Debugging Sponge Within the IDE

Note

This documentation is not yet complete see the related GitHub Issue for more information on what is required.

Debugging SpongeCommon

By the point you debug, you should already finish making changes in your own branch in your fork (see How to Git(Hub)).

Unfortunately, SpongeCommon exists as an abstract layer to reduce duplicate code between SpongeForge and SpongeVanilla; thus, it is not for production environments, and you cannot run SpongeCommon directly. However, you can run SpongeForge or SpongeVanilla with the changes you’ve applied in SpongeCommon. Below is a description on testing SpongeCommon changes on SpongeForge.

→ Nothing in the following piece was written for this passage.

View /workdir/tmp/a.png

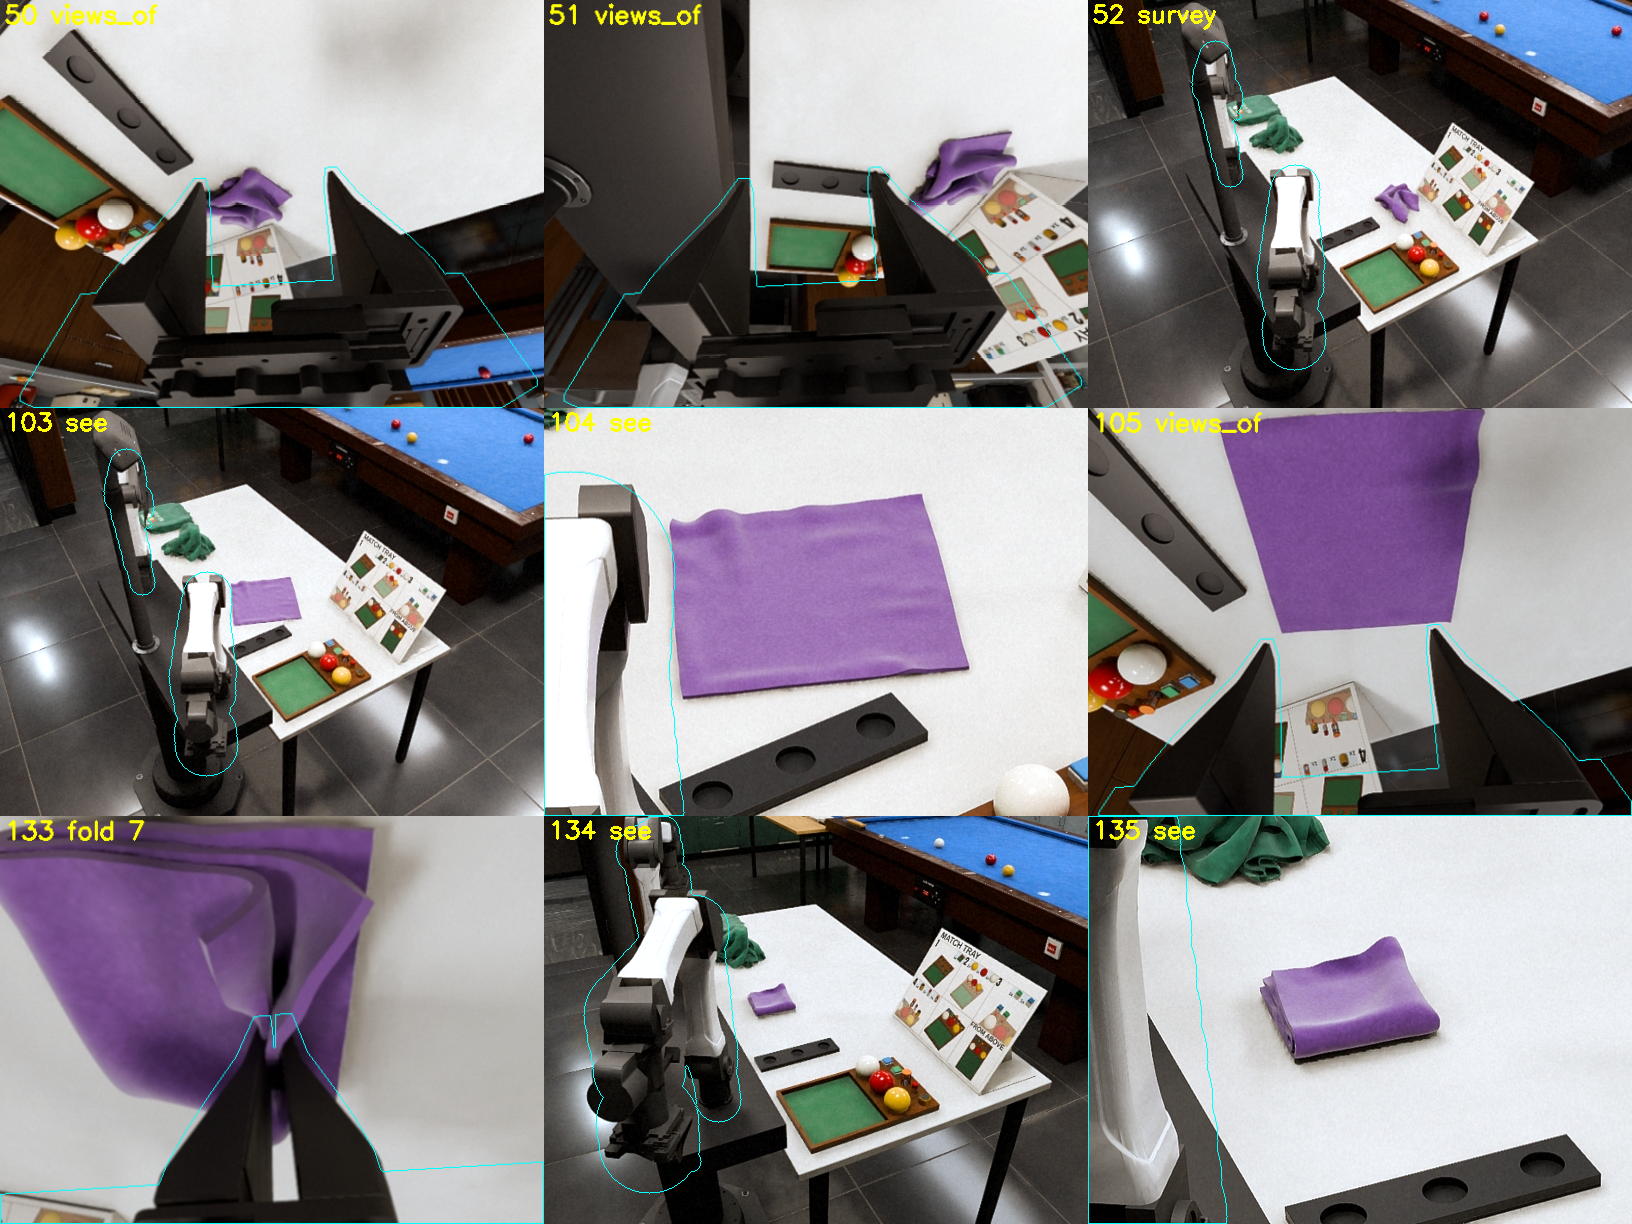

Assume you have a branch fix/foo, based on bleeding branch of SpongePowered/SpongeCommon, on your SpongeCommon fork. You want to test it against the corresponding SpongeForge (or the bleeding branch of it). The procedure is as follows:

  1. Clone SpongeForge repository from GitHub: Find a clean workspace, run git clone folder https://github.com/SpongePowered/SpongeForge.git and cd folder so that you are in the folder of the SpongeForge clone. (You can replace folder with any folder name you want)
  2. Check out your SpongeCommon branch in the submodule: run cd SpongeCommon to enter the SpongeCommon folder. Run git remote add myRemote https://github.com/myAccount/SpongeCommon.git (Replace myAccount with your account or organization where your SpongeCommon fork is located). Then, run git fetch myRemote and git checkout myRemote/fix/foo so that the SpongeCommon submodule switches to your changes for testing.
  3. Run Minecraft client. Run cd ../ to return to the base repo of SpongeForge. Then, run ./gradlew setupDecompWorkspace for the prerequisites of running Minecraft client. Once the setupDecompWorkspace task completed successfully, you may open your IDE or sync your gradle project in your IDE so that latest changes by gradle tasks are properly reflected.

Then, for Intellij Idea users, when Intellij Idea finishes all background processes, run ./gradlew genIntellijRuns to generate run configurations for Minecraft client and server. Go to run->Edit Configurations, you will see a Minecraft Client and a Minecraft Server configuration in the Application section of all available configurations. Select one of the configuration, run and test your code.